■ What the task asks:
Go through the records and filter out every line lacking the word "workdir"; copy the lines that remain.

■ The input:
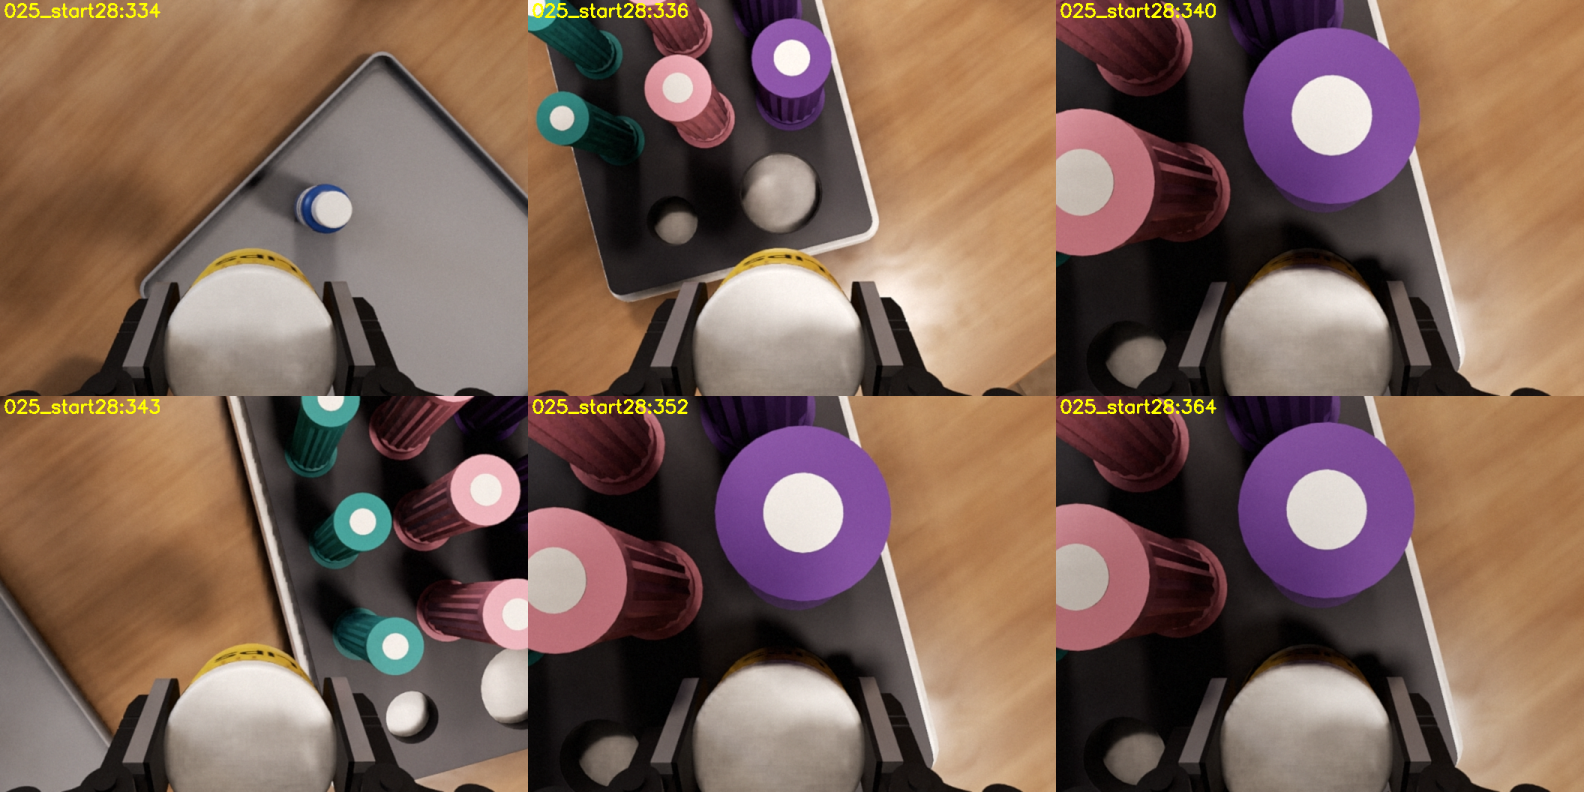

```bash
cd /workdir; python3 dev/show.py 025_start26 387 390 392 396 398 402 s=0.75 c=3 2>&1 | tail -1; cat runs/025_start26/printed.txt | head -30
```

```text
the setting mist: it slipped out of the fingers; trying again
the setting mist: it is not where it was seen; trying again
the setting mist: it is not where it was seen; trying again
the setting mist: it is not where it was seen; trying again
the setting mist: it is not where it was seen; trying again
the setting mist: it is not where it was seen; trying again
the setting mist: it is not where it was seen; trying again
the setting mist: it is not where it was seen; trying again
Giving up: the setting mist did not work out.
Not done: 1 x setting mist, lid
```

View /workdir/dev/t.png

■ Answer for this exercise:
cd /workdir; python3 dev/show.py 025_start26 387 390 392 396 398 402 s=0.75 c=3 2>&1 | tail -1; cat runs/025_start26/printed.txt | head -30
View /workdir/dev/t.png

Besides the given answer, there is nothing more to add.